Небо было чёрным, тяжёлым — ни единой блестки, о недалёкие горы тёрлись липкие громоздкие тучи.
Недалеко от палатки погромыхивала невидимая река — вода передвигала с места на место камни, выламывала из берегов куски земли. Не хотелось бы в этой кромешной тьме, в холоде оказаться на реке...
Но это кому как. Кому-то не хотелось, а кто-то лез в неё сам, добровольно: через пятнадцать минут капитану Корнилову предстояло переправиться на противоположный берег Амударьи, на опасно затихшую, глухую территорию Афганистана.
— Надувной плот готов, ваше благородие, — доложил казак.
— А мои друзья-текинцы?
— Они тоже поднялись.
Был Корнилов худощав, телом лёгок — капитана будто бы специально на пламени выжарили, выпарили, ни жиринки в нём, только мышцы да жилы. Небольшая круглая голова покрыта жёстким мелким ёжиком густых чёрных волос. Походка у капитана почти невесомая, беззвучная, такой походкой обладают пластуны, да лазутчики, да ещё таёжные охотники, способные подобраться к зверю так близко, что его можно пощёлкать пальцем по сопатке. Из кармана широких персидских штанов Корнилов достал серебряную луковку часов, распахнул её нажимом кнопки.
Было десять часов вечера.
По скользкой, растворяющейся в темноте тропке Корнилов прошёл в палатку, где отдыхали его спутники-туркмены Керим и Мамат. Оба они были похожи друг на друга, будто их родила одна мать: высокие, с тонкими невозмутимыми лицами, гибкие, большеглазые, с тяжёлыми сильными руками. Мамат жил на одной стороне реки, Керим — на другой, афганской, и до Корнилова даже не были знакомы друг с другом. Откинув брезентовый полог палатки, капитан заглянул в холодное, тёмное нутро её, произнёс несколько слов по-туркменски.
Из недалёкого ущелья, где с грохотом проносилась невидимая река, дул ветер, прошибал до костей. Январские ночи в этих краях всегда бывают холодные, противные, с изматывающими душу дождями и резкими ветрами. Корнилов глянул в темноту, ничего не увидел и начал спускаться к реке.

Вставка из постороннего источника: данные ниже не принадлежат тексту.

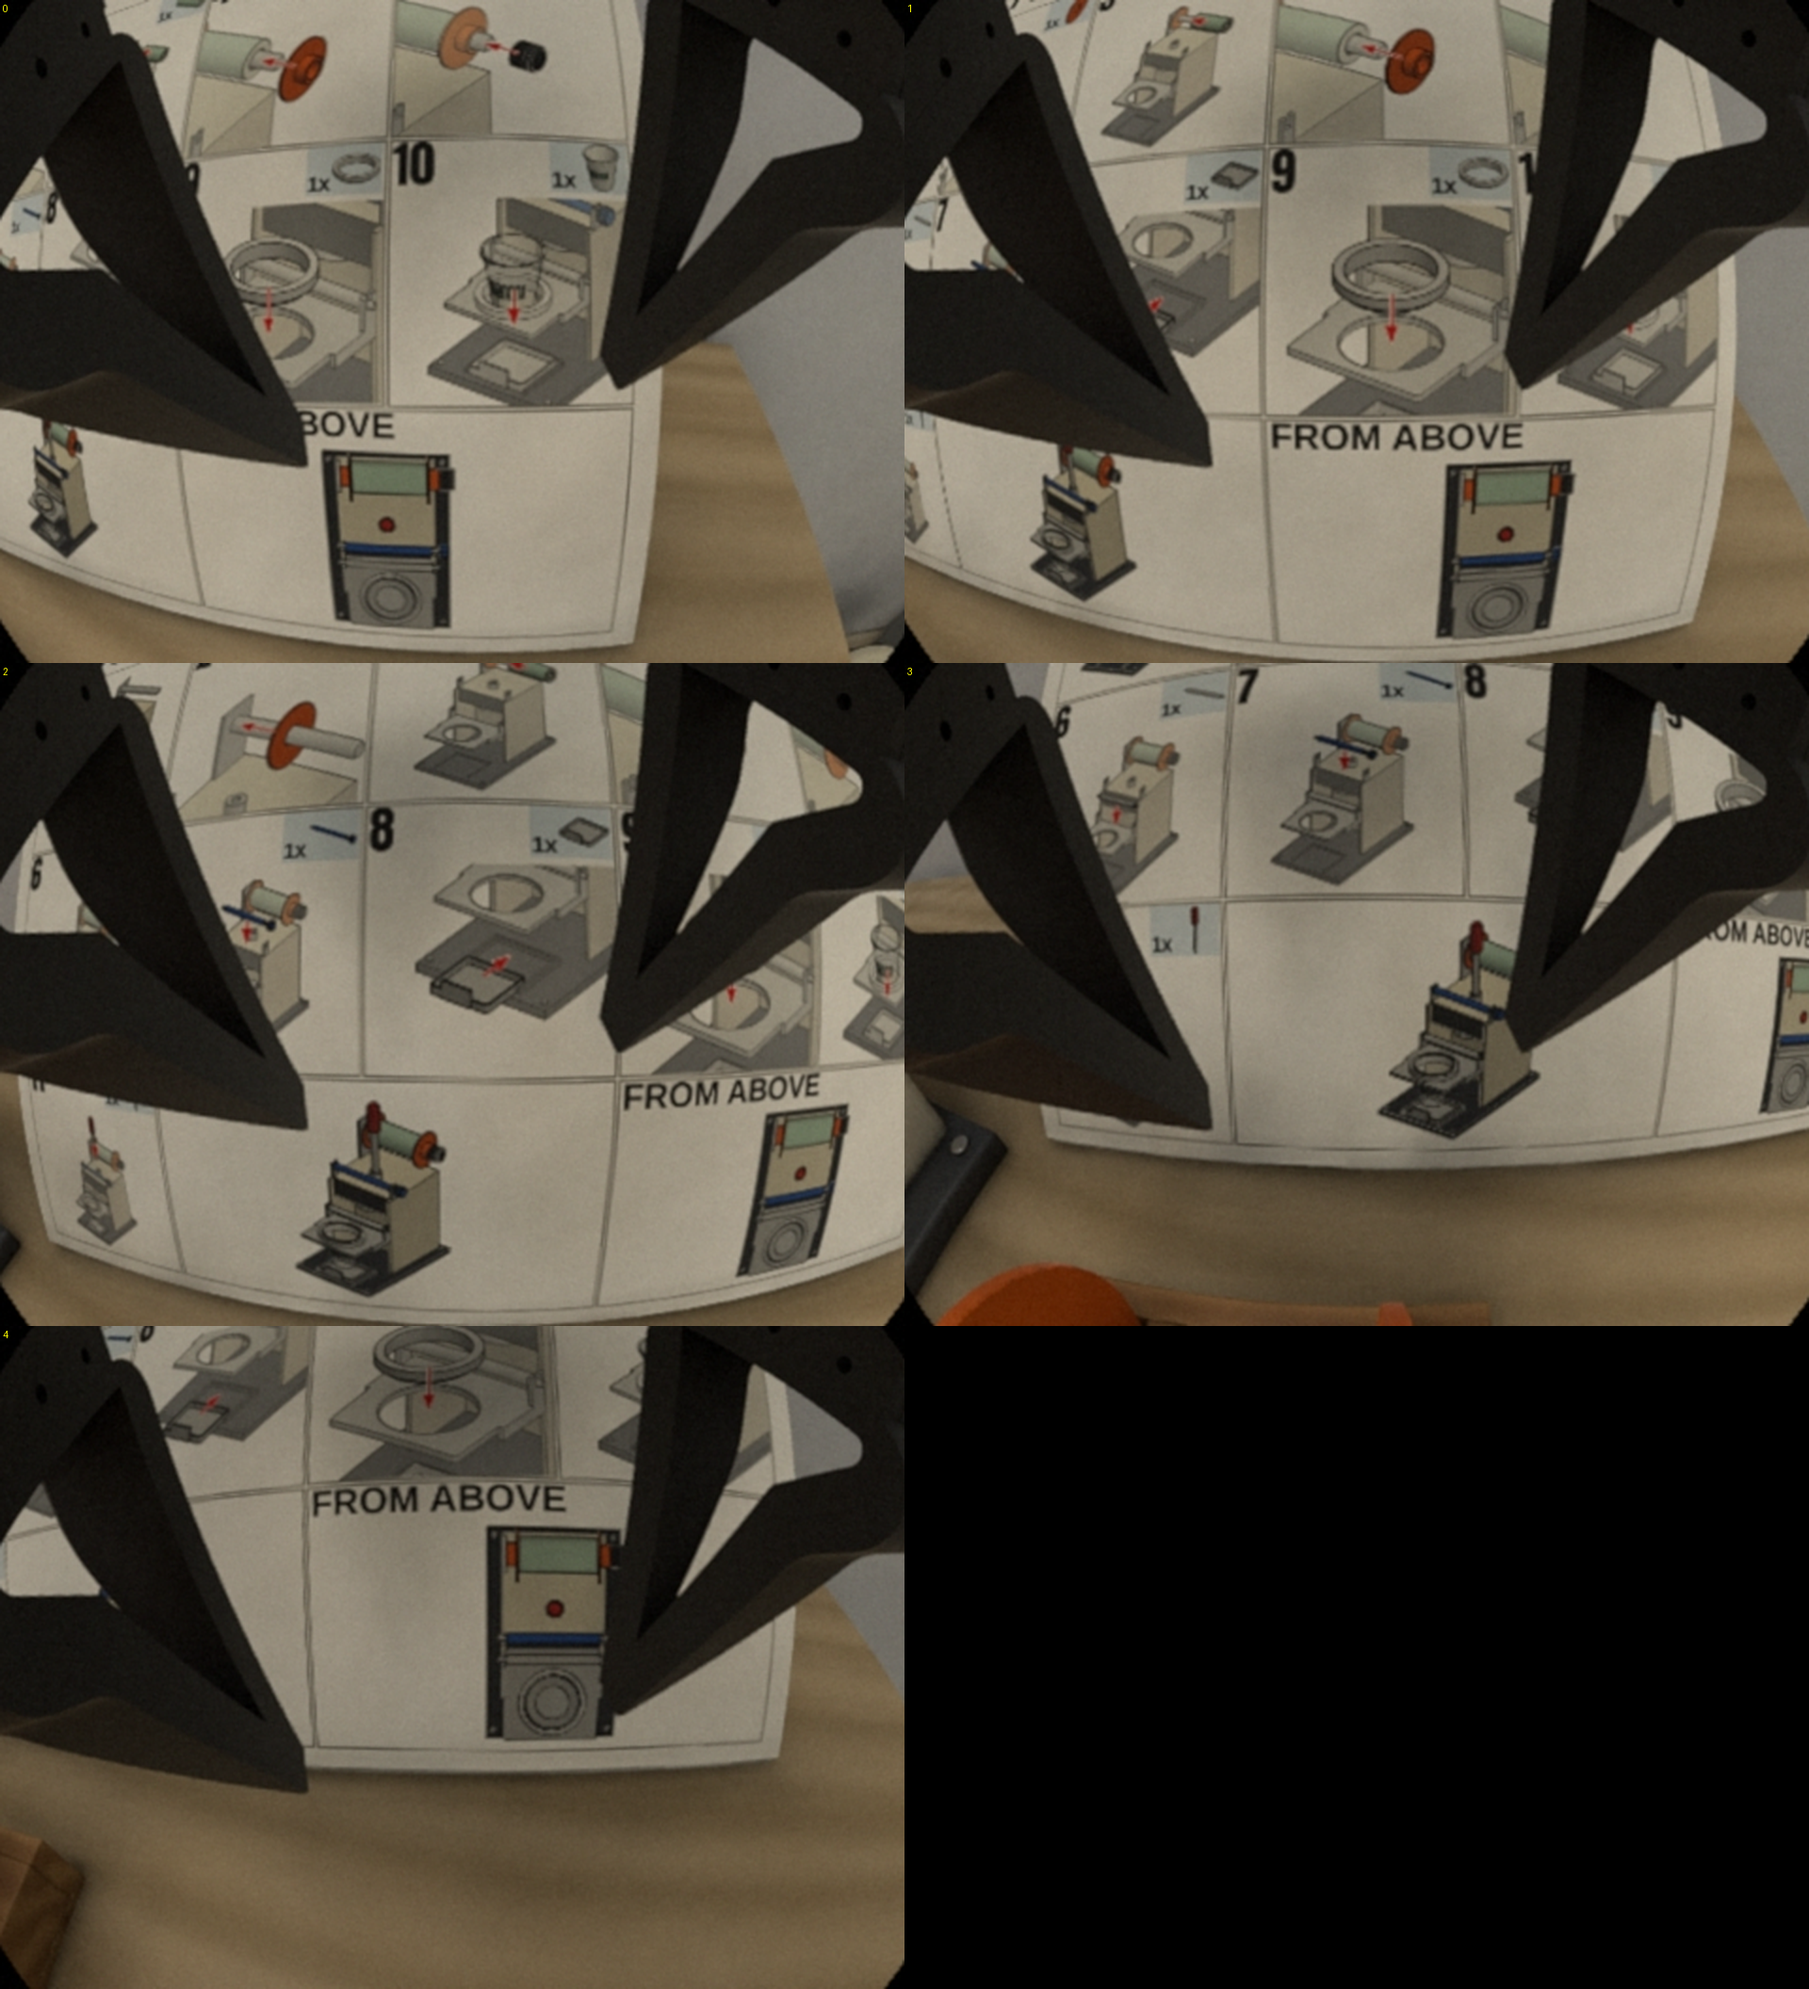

Плот, связанный из двух десятков кожаных мешков, чупсаров, уже надутых, лежал на берегу. Для усиления по углам плота привязали по дополнительному бычьему мешку, такой же мешок, сшитый из двух бычьих шкур, находился и в центре плота.
Керим и Мамат легко подхватили плот, перенесли его к воде.
— Опускай! — скомандовал Корнилов, подхватил хурджун — небольшой дорожный мешок, кинул его в плот, а когда плот закачался на чёрной неровной воде, прыгнул в него сам.
Мероприятие, которое затеял капитан Корнилов, было рискованным: если его на противоположной стороне поймают афганцы, то в лучшем случае на всю жизнь упекут в сырую яму, накрытую тяжёлой железной решёткой, в худшем — посадят на кол либо отрубят голову.
Свою территорию афганцы оберегали рьяно, будто Землю обетованную, и если замечали на ней иностранца — уничтожали его. Однако не побывать на афганской территории было нельзя, иначе Корнилов не был бы военным человеком, — недалеко от границы, на важном операционном направлении Кабул — Дели, афганцы возвели опасную крепость Дейдади, поставив её очень точно, будто вогнав в карту острую булавку. Крепость к тому же прикрывала караванные пути, ведущие в Кабул. И всё-таки это было второстепенное, главное в другом: если эта капризная дамочка Англия окончательно повернётся задом к России, с которой у неё складываются очень непростые отношения, то англичане мигом смогут подтянуть свои войска из Пенджаба и создать на южных границах Российской империи такую обстановку, что жарко сделается даже уползшим на зиму в каменные глубины змеям, не говоря уже о тарантулах, скорпионах и прочей нечисти, спящей в горном мусоре.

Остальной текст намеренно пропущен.